5 Ways You May Be Sabotaging Your Retirement

If at first you don't succeed

There’s a lot of information out there these days on retirement income planning. Everybody is offering advice, and a lot of it is really good.

Yet it seems that no matter how much information is out there, people are still hitting retirement with little or no preparedness at all. Here are five of the most common ways people are sabotaging their retirement.

1. Jumping in Without a Plan

It’s one thing not to have a financial plan when you’re 25. At that point, your financial plan is to simply save as much as you can. It’s completely different when you’re 55.

The closer you are to retirement, the more you need a financial plan. Without one, you can’t know if you’re on track. And if you don’t know where you stand, you’re just throwing money at your investment account. That’s not the worst thing you can do (it’s better than not throwing money at it, which we’ll touch on next), but you can do better.

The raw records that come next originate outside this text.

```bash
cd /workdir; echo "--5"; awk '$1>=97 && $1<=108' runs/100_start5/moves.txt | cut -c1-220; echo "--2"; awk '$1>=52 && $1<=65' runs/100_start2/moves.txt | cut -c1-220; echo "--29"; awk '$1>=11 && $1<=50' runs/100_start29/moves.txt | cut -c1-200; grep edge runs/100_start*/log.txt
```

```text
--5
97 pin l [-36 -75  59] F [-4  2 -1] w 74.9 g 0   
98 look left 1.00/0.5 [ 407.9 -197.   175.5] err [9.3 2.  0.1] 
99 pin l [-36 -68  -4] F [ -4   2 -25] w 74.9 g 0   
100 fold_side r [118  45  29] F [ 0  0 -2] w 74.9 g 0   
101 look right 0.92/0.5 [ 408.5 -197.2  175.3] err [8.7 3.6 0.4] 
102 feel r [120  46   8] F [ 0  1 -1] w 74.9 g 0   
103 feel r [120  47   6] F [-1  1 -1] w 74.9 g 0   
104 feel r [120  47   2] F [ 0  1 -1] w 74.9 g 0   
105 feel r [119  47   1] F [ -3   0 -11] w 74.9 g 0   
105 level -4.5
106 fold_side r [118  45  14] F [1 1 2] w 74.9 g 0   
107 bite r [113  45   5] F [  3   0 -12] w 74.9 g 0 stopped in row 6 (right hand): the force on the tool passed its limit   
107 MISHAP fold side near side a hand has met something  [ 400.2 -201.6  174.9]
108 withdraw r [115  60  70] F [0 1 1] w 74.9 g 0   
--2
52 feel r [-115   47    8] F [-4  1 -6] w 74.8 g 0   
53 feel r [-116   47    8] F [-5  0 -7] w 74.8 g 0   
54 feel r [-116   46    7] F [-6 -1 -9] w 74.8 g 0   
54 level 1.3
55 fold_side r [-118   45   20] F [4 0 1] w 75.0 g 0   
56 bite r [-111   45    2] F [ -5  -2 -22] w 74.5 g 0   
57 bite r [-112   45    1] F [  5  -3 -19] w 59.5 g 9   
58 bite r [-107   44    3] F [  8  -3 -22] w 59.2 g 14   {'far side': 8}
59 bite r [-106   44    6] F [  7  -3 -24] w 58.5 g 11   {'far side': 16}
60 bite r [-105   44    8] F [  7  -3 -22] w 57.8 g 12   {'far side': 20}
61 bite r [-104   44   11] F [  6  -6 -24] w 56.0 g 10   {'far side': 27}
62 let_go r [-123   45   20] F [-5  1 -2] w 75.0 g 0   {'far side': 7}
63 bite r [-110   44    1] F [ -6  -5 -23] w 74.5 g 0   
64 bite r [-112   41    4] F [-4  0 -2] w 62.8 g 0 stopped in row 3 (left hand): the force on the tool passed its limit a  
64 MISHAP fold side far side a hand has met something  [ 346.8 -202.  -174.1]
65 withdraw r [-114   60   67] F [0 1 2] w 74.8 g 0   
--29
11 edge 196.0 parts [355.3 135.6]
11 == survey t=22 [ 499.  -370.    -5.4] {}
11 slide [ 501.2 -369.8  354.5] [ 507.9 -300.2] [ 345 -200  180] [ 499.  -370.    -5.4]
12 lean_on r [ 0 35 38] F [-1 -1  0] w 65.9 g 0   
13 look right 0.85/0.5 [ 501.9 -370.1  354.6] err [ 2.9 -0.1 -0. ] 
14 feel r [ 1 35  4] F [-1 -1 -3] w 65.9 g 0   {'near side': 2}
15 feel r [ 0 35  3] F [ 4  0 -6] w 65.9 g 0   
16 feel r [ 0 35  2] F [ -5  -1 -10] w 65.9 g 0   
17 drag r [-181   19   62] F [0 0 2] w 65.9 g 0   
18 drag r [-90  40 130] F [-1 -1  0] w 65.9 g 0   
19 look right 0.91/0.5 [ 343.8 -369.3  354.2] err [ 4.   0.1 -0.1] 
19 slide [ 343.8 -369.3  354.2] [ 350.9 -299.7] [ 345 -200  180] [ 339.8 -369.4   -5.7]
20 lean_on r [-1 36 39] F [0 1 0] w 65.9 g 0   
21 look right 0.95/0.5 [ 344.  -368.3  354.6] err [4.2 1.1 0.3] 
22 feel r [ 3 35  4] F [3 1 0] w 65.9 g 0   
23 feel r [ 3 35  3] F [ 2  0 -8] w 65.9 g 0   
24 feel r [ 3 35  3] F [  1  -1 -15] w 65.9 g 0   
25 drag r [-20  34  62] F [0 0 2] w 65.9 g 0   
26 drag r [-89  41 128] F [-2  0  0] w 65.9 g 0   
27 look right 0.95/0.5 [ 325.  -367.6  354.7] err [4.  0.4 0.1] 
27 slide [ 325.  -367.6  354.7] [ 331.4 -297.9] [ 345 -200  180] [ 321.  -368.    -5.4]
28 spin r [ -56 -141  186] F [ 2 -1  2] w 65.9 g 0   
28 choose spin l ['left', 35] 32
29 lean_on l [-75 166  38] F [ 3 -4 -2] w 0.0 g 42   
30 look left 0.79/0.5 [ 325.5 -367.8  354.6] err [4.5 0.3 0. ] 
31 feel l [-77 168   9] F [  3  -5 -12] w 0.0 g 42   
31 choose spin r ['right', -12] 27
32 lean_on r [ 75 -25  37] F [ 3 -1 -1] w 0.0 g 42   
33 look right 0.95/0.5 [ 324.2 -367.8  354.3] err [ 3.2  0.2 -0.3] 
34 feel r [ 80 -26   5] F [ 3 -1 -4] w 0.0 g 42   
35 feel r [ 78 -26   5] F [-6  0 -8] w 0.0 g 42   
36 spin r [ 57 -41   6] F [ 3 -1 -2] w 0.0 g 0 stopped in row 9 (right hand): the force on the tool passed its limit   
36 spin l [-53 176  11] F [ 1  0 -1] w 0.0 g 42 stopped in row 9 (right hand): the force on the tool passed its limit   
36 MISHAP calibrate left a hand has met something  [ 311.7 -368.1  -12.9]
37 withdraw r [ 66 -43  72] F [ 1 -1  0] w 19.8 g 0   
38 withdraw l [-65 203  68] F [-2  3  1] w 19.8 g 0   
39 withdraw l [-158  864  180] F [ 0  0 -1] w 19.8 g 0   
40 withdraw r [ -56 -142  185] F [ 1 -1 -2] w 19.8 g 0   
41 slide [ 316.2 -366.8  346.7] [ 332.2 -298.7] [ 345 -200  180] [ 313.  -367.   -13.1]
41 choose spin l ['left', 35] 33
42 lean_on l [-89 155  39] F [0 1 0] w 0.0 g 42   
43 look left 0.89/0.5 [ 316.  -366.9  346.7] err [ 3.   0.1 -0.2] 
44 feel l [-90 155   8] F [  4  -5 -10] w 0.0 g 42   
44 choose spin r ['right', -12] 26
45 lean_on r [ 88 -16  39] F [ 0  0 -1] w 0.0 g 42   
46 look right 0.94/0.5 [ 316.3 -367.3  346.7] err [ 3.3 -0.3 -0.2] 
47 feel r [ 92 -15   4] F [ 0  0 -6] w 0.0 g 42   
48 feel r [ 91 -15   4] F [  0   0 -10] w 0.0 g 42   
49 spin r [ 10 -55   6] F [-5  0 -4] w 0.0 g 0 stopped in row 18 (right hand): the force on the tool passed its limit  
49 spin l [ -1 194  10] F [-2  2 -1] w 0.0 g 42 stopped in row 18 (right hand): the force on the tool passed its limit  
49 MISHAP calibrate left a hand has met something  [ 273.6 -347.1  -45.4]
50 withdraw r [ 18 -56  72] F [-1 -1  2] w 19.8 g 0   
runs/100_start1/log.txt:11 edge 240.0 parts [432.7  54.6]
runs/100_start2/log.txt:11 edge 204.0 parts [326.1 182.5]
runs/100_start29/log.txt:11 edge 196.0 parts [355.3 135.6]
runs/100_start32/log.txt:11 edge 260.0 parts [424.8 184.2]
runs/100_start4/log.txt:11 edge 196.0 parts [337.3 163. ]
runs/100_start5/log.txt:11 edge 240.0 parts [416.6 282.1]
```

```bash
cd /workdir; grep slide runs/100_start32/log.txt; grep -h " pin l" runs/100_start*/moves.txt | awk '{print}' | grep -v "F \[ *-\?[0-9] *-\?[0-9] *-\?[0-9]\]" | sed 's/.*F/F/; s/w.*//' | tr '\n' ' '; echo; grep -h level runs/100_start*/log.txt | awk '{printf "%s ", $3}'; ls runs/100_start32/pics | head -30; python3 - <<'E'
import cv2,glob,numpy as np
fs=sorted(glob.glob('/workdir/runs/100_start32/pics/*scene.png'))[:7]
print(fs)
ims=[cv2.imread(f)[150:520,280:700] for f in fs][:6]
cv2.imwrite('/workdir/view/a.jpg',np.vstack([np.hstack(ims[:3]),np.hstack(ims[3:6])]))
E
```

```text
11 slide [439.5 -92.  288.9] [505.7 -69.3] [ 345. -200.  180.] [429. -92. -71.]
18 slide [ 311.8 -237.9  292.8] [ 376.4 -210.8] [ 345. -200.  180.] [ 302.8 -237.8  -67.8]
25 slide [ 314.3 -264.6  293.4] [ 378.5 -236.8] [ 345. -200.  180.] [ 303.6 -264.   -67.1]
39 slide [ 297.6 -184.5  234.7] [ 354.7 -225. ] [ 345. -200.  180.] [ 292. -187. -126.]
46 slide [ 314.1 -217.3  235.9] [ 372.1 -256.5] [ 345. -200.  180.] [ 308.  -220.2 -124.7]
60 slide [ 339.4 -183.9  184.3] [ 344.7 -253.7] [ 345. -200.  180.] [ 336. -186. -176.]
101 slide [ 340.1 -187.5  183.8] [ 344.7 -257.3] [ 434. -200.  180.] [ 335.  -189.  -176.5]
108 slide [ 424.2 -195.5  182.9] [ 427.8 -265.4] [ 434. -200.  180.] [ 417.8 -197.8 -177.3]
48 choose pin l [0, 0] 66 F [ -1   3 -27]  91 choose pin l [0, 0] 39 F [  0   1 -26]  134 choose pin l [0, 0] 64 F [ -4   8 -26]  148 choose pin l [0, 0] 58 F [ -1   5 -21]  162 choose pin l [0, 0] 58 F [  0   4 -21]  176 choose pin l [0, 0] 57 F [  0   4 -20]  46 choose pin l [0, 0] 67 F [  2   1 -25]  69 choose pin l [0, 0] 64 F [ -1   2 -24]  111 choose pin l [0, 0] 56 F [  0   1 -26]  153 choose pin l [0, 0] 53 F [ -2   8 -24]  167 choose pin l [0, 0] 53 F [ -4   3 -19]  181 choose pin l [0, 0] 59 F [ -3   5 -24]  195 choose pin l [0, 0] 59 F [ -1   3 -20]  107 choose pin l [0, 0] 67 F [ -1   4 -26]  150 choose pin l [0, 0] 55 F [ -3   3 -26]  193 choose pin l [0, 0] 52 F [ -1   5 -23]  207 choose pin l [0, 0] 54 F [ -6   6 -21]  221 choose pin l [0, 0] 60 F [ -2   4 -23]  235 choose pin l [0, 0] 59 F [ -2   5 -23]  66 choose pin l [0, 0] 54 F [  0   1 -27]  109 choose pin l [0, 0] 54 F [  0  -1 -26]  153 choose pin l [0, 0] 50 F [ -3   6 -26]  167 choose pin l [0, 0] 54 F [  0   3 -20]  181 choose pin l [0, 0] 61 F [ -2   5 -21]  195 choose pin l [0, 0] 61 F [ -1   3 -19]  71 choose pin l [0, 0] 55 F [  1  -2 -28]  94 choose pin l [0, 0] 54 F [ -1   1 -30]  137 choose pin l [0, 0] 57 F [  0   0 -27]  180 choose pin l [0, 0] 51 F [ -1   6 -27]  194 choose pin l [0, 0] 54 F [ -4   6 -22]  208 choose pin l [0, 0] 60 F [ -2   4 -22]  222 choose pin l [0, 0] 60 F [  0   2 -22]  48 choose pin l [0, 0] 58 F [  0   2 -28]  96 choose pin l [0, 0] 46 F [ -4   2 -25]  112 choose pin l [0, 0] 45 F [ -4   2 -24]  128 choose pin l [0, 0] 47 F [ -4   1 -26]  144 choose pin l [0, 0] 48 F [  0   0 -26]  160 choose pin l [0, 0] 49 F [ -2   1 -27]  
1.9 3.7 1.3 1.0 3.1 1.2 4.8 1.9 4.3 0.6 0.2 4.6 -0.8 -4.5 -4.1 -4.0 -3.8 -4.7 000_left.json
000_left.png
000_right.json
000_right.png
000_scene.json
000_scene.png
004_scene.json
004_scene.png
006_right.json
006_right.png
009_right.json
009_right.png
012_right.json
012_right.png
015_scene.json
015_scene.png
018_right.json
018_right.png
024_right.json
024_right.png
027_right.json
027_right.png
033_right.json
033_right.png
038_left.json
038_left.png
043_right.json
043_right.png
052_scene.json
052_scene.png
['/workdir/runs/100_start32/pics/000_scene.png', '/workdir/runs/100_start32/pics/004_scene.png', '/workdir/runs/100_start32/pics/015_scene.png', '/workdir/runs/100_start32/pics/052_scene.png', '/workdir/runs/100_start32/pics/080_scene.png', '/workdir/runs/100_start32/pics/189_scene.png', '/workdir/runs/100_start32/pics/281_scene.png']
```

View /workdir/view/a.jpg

Your financial plan doesn’t need to be a massive 200-page document. It just needs to identify where you are today, where you want to be, and how you will bridge the gap. The more specific you get, the better, but even a basic idea will put you ahead of almost everyone.

2. Saving “Something”

One of the most dangerous retirement savings plans is to just save “something.” People often do this because saving nothing makes them nervous (rightfully so), so they put away some arbitrary amount to calm their nerves.

The problem is they don’t know how much money they’ll actually need in retirement, and now that they’re saving something, they’re even less motivated to figure the actual number out. As you might guess, this doesn’t lead to a great retirement.

A common rule of thumb for retirement savings is to put away 10-15% of your pre-tax income. But, again, you can’t know how much you really need to save unless you have a financial plan in place.

3. Risking Too Much – Or Too Little

Everyone is comfortable with different amounts of risk. Some people sleep just fine with an aggressive portfolio. Others are nervous about whether there’s any possibility that their portfolio could lose value. You need to find the right level of risk for you. If you have too much risk, you’ll almost assuredly panic and sell just when you shouldn’t – and lock in all of your losses.

On the other hand, you don’t want to be too conservative, either. If you’re overly conservative, your assets may not grow enough to meet your desired goals. Alternatively, you may never be content with your returns, and you’ll be constantly tempted by whatever shiny thing the financial media is talking about this week.

You want to find your "Goldilocks" portfolio that best aligns with your goals. This will help you ride out the bumps in the road (even the really big ones) and harvest the long-term returns you deserve.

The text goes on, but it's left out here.